Dimulai dari monumen yang menjadi lambang kedigdayaan negara di depan Istana Negara, selama hampir 1 tahun mereka berekspedisi meraba Indonesia hingga ke daerah-daerah yang simbol kedigdayaan pemerintah itu sepertinya tidak lagi terasa. Nasionalisme dan wawasan nusantara yang menjadi bahan jualan di pidato-pidato para pejabat pusat, hanya tinggal anginnya di daerah-daerah terluar tersebut.

Kemiskinan, ketertinggalan, masih menjadi warna khas di daerah-daerah yang mereka kunjungi, sekalipun di daerah dengan kekayaan alam yang melimpah. Mungkin itu pula yang menyebabkan mereka kehabisan akal untuk menghidupi diri dan keluarganya, sehingga di sebagian daerah menggunakan bom untuk mencari ikan, yang tentu saja merusak terumbu karang.

Jangan bicara Freeport, Newmont, atau perusahaan besar lain yang mengeruk kekayaan di daerah-daerah Indonesia tanpa berkontribusi pada kemakmuran masyarakat, wong aparat kepolisian kita saja masih sering “malakin” para distributor kebutuhan dasar ke daerah-daerah terpencil itu. Di satu perjalanan, Farid dan Ahmad jelas-jelas melihat dengan mata kepala mereka sendiri aparat yang “membajaki” pedagang laut itu, bukan hanya di 1 pos, bahkan sampai 2-3 kali, yang keseluruhannya para distributor itu bisa kehilangan lebih dari setengah juta.

Memang (pejabat) negeri ini masih lebih mementingkan simbol. Di satu daerah, sebuah masjid berdiri megah, dengan bahan-bahan elok yang dikirim dari Jawa. Padahal sekelilingnya, masyarakat masih banyak yang kesusahan, jalan masih becek, air bersih susah didapat. Apakah itu arti kemakmuran sesungguhnya?

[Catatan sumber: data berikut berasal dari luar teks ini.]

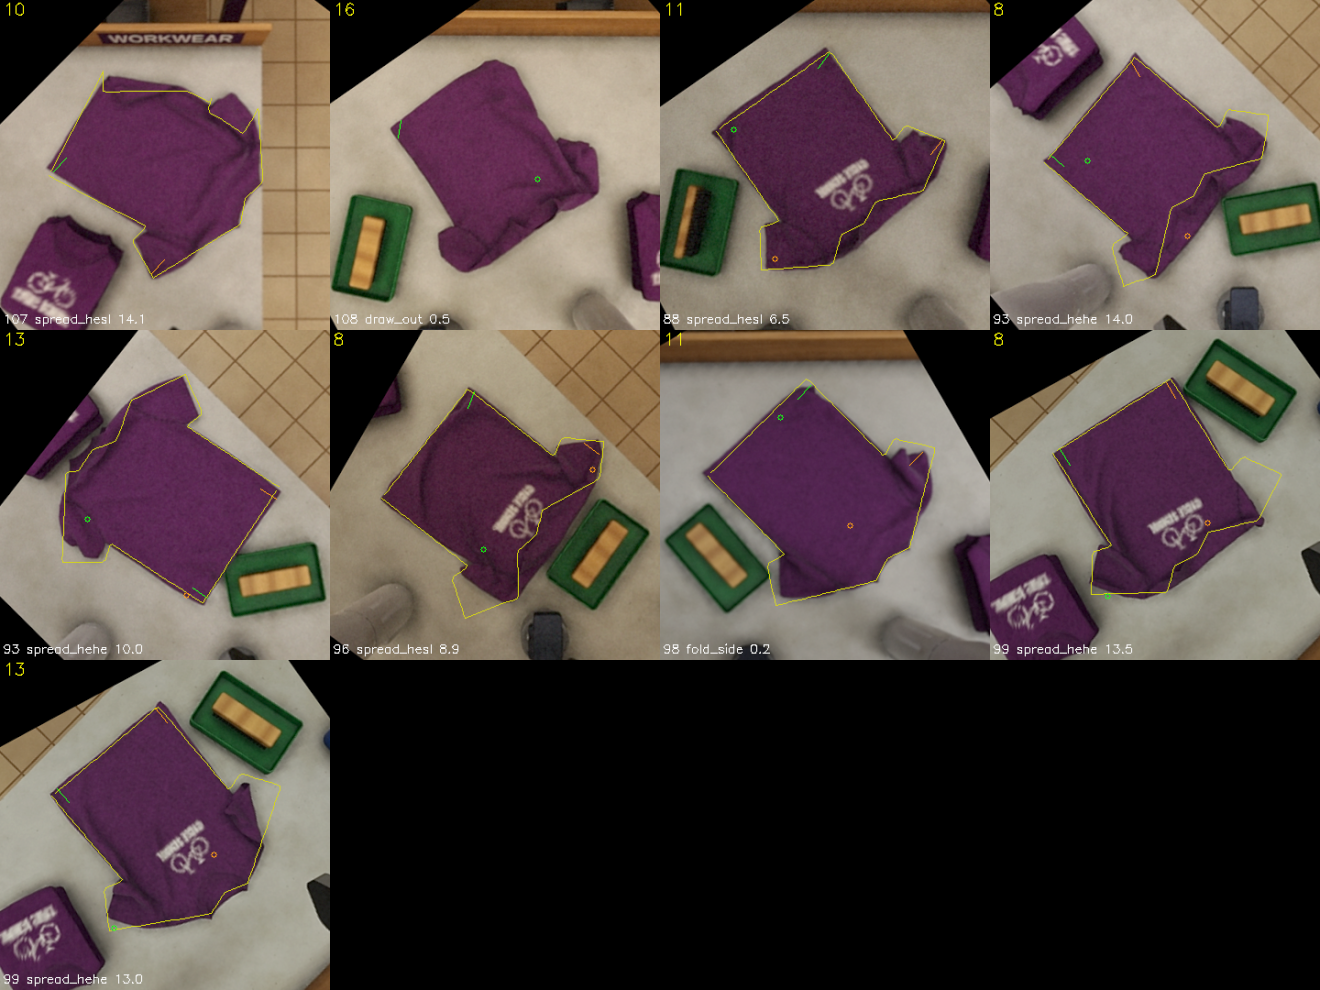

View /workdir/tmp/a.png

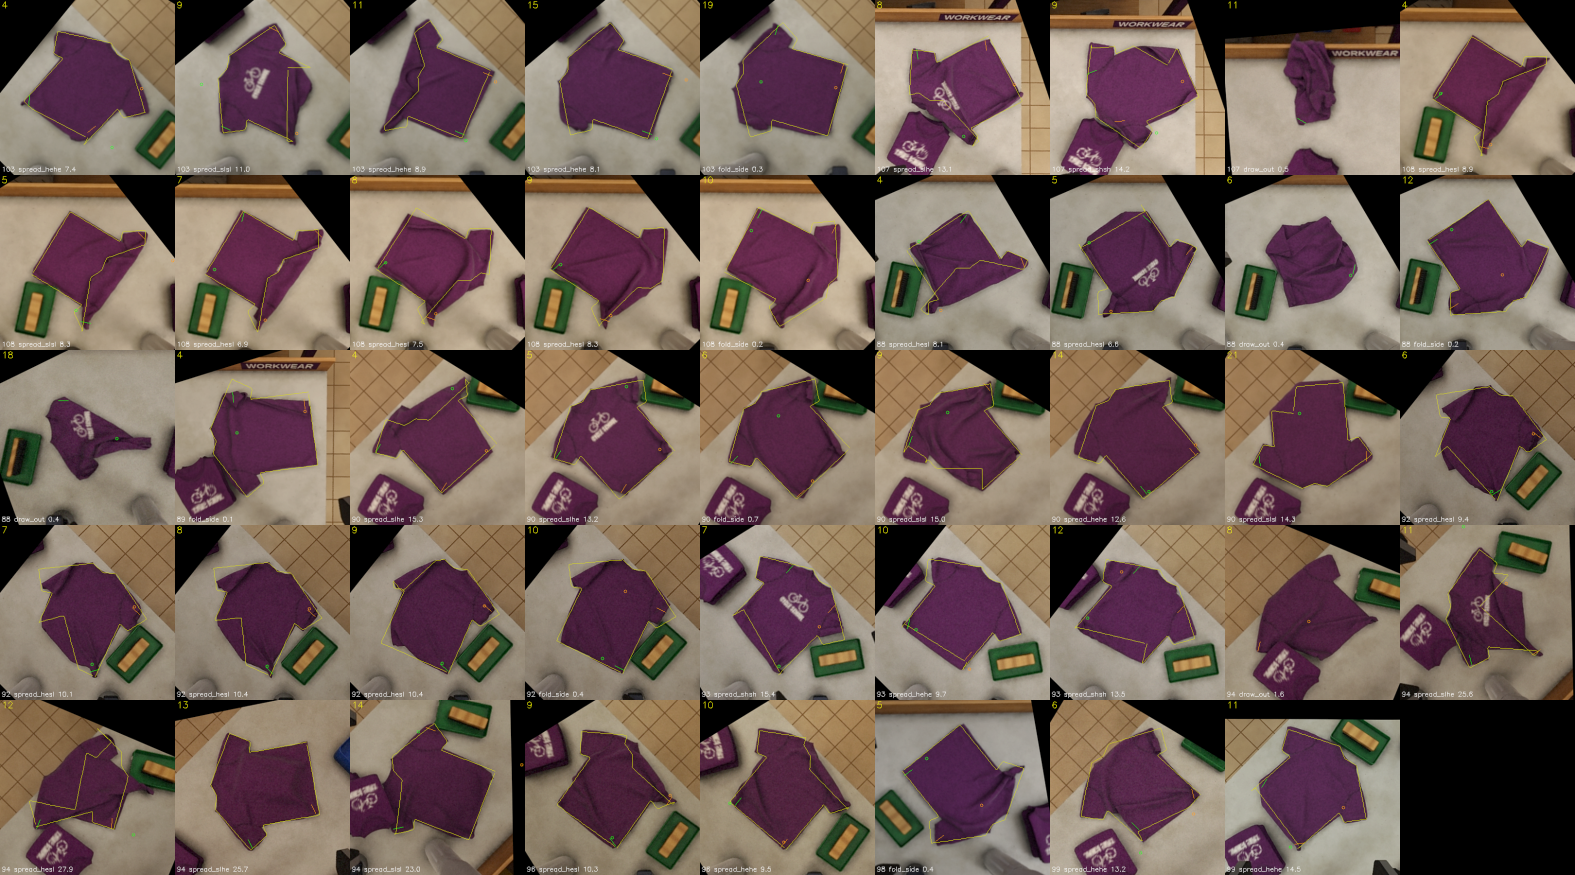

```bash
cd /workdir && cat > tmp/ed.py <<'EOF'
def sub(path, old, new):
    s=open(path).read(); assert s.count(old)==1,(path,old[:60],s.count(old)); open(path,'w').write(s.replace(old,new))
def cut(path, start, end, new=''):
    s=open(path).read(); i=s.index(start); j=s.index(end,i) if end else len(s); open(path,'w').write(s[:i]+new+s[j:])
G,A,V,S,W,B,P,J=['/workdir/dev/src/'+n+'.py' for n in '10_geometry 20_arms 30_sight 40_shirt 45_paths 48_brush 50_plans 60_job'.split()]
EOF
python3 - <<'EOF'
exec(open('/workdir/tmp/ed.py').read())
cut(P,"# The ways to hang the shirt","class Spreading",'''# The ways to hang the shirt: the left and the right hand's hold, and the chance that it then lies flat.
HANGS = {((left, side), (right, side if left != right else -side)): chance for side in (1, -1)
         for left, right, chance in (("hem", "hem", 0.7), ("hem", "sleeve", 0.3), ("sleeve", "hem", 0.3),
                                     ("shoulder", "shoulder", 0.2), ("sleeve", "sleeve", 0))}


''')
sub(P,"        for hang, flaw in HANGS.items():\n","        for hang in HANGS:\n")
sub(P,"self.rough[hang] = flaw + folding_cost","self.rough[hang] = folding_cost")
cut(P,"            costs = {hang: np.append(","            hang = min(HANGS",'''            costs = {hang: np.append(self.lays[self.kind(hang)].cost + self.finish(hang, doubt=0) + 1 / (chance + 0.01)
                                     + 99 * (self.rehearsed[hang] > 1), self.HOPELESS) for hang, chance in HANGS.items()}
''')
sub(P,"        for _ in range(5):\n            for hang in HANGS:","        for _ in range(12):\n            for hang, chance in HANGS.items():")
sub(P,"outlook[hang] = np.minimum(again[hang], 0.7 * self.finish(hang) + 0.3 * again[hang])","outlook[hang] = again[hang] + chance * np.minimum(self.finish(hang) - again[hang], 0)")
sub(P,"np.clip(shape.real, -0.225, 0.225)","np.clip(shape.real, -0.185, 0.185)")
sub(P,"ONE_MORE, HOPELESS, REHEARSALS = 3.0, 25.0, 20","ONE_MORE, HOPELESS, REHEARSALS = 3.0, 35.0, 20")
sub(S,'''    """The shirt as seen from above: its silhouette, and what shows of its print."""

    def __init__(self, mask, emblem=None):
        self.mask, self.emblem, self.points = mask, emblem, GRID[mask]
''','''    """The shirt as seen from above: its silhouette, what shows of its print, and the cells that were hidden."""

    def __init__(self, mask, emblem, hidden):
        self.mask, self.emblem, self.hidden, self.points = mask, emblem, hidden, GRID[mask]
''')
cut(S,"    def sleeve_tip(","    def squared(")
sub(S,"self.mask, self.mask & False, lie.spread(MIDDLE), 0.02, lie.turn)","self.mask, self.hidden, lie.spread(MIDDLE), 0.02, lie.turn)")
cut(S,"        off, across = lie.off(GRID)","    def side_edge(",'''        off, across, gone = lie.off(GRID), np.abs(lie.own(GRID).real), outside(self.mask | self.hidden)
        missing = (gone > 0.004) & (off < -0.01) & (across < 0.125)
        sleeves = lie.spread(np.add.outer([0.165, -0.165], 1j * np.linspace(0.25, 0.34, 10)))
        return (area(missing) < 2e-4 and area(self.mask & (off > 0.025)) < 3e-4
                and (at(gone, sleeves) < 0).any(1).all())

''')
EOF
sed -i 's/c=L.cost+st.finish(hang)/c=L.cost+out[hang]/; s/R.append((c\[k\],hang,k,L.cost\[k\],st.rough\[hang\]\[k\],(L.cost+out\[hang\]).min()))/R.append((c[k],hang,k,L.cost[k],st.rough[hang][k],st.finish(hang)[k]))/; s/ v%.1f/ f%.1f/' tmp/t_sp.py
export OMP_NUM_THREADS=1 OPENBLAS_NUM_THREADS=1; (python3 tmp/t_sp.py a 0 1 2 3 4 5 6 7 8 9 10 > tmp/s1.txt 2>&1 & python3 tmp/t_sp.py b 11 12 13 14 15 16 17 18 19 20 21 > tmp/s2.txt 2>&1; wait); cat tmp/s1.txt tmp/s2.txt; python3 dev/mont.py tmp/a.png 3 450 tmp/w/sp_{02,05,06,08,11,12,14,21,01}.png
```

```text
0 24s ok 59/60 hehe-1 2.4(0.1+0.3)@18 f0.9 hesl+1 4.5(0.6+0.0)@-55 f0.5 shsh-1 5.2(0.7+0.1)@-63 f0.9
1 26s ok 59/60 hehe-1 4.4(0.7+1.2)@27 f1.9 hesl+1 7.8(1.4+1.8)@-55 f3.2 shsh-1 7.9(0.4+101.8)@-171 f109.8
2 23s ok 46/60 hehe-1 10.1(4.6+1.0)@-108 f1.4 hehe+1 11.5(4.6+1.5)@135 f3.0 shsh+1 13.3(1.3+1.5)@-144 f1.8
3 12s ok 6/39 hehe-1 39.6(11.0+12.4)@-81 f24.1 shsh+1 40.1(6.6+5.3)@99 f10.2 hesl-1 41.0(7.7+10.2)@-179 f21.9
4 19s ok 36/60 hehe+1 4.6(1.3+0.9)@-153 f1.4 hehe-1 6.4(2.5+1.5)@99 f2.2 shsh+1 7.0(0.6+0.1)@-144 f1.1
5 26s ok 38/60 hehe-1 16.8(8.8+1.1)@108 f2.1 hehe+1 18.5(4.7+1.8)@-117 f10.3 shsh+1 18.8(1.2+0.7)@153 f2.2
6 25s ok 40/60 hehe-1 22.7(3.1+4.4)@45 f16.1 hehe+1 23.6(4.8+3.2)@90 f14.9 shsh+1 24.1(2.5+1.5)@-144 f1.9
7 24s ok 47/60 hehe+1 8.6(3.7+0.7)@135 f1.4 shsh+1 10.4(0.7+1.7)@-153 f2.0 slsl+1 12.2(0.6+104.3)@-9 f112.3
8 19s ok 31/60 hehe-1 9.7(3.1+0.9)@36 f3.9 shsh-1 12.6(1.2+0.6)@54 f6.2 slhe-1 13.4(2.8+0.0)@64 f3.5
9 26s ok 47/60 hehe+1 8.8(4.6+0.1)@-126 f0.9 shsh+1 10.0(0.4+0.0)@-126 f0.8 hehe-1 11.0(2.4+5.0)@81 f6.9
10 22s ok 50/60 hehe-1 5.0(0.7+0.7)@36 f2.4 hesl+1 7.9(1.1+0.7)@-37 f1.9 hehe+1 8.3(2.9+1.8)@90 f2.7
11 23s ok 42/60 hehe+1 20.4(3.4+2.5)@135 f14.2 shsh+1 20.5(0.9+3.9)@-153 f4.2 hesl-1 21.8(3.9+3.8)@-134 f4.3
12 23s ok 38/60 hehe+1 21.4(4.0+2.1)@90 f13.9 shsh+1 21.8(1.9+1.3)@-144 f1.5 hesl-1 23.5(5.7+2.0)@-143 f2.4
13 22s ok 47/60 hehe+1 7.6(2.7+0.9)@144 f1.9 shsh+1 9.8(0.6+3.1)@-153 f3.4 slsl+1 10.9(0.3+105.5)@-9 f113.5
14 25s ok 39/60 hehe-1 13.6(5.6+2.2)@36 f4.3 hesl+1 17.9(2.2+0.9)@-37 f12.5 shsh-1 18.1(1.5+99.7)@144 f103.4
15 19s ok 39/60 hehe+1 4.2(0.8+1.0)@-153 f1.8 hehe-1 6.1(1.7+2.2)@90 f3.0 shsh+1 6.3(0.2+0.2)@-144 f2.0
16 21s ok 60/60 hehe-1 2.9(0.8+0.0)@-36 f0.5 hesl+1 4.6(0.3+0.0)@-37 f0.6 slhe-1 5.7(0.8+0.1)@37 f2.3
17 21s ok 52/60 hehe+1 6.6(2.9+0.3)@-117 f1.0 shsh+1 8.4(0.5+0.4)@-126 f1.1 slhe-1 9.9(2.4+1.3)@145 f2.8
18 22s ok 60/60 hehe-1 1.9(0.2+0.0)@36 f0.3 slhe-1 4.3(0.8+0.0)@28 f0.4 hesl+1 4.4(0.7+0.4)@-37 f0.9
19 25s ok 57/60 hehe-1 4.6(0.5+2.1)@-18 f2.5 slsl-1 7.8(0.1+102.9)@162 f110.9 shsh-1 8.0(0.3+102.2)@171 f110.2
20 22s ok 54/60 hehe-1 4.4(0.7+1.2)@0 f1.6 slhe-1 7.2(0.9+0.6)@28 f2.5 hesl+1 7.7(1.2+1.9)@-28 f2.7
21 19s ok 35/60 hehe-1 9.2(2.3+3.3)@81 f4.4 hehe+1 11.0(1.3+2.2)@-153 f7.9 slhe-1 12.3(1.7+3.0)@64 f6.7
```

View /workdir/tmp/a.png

Sama seperti tugu 0 Kilometer di daerah Sabang, atau tugu-tugu bertulis Wawasan Nusantara dan Nasionalisme, yang menekankan pentingnya kesatuan persatuan dan kesatuan bangsa. Padahal faktanya, tetap saja itu masih menjadi sebuah simbol. Sekalipun benar, Wawasan Nusantara masih terbatas pada usaha kesatuan negara sebagai citra geografis. Tapi secara ekonomi? Pemerataan masih jauh dari kesatuan. Maka jangan salahkan jika masyarakat di daerah-daerah itu bersikap acuh terhadap jargon ipoleksosbudhankam. “Emang gue pikirin!

Buku ini menguliti ketidakseimbangan pembangunan, menggambarkan daerah yang masih sering sekedar jadi wahana eskploitasi, atau diperhatikan jika hanya terjadi konflik batas geografis. Beruntung sebagian masyarakat itu juga terus bekerja-keras, berupaya mandiri, dan tetap setia pada negara ini.

Buku ini sebaiknya dibaca para orang-orang pusat yang sudah merasa cukup berhasil atau citranya sudah dianggap baik. Buat pejabat yang ramai-ramai diberitakan media hanya karena naik KRL di pusat negara, dan belum pernah merasakan pelayanan PELNI dengan toilet yang hanya satu untuk sekian ratus penumpang. Kapal yang (maaf) tinjanya sering meluap, bau pesing, muntah bercampur jadi satu. Belum lagi pelayananan makanan yang tidak karuan dengan nasi dan lauk yang tidak lagi segar. Itu sudah dirasakan Farid dan Ahmad, dan tentu dirasakan berulang-ulang oleh masyarakat setempat.

Buat pejabat yang merasa sudah berhasil dengan program listrik, jembatan, transportasi, komunikasi dan informasi, pendidikan, dan sebagainya, tengok-tengoklah dulu daerah pinggiran itu…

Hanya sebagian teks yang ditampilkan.